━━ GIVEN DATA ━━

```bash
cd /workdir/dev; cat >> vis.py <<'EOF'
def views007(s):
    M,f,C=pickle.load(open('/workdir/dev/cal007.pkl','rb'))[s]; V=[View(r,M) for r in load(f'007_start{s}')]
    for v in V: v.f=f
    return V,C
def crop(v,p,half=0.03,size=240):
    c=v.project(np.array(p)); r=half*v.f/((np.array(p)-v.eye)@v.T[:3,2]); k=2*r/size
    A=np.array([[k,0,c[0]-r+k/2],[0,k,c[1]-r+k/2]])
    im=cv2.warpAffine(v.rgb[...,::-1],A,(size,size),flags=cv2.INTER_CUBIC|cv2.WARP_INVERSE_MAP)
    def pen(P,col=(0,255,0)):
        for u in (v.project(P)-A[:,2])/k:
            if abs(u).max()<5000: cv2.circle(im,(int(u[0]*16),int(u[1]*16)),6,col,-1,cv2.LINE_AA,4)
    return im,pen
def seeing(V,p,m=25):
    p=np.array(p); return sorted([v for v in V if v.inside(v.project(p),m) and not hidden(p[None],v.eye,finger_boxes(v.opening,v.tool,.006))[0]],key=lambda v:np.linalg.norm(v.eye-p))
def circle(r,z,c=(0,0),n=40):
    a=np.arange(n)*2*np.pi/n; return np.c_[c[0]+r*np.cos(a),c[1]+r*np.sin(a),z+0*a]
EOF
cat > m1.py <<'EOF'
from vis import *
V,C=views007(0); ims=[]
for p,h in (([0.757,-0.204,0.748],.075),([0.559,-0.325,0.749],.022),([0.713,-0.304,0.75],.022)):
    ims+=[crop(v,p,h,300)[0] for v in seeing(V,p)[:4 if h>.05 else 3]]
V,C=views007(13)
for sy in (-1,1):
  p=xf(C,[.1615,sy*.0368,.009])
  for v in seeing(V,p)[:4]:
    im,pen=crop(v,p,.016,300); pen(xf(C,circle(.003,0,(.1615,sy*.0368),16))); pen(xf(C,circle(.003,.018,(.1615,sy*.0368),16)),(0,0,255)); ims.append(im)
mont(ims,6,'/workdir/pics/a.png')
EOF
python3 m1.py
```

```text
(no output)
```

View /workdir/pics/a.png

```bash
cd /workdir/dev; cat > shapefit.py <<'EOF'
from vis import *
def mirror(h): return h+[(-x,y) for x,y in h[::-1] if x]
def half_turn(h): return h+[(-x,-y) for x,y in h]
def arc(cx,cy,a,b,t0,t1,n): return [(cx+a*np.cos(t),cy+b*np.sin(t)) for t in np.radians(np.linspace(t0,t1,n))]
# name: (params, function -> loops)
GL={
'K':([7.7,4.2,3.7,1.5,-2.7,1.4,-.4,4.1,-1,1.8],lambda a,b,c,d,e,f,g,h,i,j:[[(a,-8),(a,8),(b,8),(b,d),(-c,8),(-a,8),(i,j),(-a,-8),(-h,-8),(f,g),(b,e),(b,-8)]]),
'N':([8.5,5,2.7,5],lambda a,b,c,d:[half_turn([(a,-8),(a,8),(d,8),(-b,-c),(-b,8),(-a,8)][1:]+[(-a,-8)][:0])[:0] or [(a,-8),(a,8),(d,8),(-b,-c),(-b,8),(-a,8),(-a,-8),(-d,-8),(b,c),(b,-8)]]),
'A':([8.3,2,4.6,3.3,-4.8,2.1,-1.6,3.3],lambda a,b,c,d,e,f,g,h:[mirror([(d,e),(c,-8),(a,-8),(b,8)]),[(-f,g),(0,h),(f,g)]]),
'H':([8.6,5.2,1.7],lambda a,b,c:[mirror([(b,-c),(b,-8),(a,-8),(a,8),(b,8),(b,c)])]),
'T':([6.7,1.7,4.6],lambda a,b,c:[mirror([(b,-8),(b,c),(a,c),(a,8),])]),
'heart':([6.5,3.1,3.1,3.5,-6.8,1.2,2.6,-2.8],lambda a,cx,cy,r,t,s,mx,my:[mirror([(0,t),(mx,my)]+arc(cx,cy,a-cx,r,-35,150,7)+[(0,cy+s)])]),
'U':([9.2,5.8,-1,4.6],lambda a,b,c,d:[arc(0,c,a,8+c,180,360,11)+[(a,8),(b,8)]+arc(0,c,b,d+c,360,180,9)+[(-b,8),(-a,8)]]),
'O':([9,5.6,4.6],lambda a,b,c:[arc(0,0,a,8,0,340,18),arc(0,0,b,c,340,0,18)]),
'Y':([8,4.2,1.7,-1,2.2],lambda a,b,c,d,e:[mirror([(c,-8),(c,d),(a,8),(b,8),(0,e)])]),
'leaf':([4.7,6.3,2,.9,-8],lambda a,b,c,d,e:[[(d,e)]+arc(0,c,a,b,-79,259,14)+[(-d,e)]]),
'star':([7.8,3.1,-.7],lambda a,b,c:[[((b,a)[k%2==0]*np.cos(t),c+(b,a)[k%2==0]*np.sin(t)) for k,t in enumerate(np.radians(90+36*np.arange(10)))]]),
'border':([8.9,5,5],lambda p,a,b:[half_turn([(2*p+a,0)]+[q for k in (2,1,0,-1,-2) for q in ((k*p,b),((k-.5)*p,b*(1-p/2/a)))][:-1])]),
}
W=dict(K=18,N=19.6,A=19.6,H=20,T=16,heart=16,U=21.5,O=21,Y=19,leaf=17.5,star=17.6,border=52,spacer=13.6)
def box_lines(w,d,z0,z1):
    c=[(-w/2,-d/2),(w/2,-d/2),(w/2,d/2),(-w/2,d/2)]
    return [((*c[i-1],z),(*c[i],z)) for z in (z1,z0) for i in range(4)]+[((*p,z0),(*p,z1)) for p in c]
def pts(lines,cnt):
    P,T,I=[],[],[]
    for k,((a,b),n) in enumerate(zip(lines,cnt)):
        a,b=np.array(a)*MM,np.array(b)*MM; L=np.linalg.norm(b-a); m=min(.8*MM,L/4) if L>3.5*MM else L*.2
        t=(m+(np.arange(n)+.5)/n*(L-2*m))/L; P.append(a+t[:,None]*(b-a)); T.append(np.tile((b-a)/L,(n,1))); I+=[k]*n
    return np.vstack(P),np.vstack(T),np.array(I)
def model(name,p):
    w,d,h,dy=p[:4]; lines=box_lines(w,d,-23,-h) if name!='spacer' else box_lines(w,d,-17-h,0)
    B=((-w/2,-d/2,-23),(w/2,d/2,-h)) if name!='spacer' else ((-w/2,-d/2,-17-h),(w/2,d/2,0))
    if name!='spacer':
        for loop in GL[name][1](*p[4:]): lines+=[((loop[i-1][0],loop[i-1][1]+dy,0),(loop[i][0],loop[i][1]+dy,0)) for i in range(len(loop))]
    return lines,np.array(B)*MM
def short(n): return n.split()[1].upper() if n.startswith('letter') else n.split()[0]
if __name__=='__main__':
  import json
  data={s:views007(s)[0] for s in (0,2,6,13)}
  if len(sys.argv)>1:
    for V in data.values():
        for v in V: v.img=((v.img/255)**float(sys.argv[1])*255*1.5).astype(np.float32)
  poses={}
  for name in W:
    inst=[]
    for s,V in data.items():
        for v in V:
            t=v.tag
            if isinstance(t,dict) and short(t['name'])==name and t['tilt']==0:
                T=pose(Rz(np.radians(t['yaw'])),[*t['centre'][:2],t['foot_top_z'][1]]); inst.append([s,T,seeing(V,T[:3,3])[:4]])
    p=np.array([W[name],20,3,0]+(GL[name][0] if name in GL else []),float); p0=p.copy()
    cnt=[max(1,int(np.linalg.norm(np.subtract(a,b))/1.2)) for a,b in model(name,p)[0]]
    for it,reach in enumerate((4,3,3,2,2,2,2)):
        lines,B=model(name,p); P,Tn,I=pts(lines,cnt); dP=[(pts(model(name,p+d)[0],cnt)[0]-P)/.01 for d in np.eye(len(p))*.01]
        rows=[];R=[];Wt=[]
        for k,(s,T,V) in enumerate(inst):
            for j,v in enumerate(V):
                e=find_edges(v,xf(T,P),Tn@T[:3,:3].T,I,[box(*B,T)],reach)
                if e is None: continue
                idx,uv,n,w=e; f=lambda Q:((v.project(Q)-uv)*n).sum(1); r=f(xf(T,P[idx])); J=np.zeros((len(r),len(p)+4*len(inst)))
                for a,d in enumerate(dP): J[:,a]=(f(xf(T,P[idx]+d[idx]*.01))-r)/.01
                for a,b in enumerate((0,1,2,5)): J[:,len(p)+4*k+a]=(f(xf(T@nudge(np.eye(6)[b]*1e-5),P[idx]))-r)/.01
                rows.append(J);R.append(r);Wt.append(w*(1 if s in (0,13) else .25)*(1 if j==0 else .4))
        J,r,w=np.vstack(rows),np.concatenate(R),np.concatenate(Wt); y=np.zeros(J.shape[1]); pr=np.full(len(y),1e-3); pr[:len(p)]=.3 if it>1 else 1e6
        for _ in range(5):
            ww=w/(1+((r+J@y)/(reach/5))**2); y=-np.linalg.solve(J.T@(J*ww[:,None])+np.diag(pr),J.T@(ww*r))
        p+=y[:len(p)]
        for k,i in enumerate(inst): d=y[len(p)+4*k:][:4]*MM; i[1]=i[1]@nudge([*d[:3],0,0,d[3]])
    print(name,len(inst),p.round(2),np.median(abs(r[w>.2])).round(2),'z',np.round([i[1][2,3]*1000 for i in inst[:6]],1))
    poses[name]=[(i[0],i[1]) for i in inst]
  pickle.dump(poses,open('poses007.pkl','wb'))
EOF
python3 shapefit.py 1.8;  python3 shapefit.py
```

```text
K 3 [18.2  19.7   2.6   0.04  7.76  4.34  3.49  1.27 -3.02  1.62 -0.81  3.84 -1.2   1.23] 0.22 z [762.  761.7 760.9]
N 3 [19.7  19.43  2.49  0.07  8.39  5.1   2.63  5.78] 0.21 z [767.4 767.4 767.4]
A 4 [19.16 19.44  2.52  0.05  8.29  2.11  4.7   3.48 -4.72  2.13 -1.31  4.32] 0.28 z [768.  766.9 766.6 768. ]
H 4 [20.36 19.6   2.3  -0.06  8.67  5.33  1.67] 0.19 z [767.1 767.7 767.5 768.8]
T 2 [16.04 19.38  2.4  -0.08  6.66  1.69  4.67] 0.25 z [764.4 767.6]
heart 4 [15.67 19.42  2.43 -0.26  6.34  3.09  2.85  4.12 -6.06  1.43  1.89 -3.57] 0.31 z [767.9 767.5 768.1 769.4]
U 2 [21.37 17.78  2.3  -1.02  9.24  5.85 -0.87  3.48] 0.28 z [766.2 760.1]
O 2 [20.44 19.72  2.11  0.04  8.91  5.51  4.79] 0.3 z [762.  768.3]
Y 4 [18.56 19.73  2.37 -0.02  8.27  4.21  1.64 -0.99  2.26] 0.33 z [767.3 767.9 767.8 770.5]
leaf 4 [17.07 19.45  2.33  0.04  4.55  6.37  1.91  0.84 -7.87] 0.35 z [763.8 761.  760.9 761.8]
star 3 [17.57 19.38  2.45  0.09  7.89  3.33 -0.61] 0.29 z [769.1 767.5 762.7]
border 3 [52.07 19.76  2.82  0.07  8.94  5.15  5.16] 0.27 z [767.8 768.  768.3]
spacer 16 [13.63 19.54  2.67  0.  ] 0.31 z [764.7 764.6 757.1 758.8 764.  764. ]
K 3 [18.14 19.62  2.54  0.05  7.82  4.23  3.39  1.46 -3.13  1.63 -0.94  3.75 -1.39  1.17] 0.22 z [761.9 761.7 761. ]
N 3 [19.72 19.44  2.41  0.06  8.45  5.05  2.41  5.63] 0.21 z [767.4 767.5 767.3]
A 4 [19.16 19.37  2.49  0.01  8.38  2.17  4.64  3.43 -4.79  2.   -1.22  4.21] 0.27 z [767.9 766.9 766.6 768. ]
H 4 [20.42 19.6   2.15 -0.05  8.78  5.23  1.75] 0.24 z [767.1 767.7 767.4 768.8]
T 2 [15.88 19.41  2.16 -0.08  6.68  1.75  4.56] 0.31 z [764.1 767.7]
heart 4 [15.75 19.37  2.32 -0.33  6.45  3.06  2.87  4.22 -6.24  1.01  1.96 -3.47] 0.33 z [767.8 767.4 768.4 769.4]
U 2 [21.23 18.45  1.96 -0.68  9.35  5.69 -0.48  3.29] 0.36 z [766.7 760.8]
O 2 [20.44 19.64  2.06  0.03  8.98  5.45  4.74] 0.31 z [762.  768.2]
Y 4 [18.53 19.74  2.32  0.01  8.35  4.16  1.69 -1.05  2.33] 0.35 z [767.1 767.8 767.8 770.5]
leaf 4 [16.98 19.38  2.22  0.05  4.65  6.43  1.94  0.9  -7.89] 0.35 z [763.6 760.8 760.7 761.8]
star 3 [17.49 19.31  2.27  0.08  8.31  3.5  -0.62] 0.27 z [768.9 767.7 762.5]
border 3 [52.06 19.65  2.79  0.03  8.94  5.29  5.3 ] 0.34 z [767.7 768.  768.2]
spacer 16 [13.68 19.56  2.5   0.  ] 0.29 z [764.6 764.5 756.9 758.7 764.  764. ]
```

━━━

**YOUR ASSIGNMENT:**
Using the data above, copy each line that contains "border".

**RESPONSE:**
'border':([8.9,5,5],lambda p,a,b:[half_turn([(2*p+a,0)]+[q for k in (2,1,0,-1,-2) for q in ((k*p,b),((k-.5)*p,b*(1-p/2/a)))][:-1])]),
W=dict(K=18,N=19.6,A=19.6,H=20,T=16,heart=16,U=21.5,O=21,Y=19,leaf=17.5,star=17.6,border=52,spacer=13.6)
border 3 [52.07 19.76  2.82  0.07  8.94  5.15  5.16] 0.27 z [767.8 768.  768.3]
border 3 [52.06 19.65  2.79  0.03  8.94  5.29  5.3 ] 0.34 z [767.7 768.  768.2]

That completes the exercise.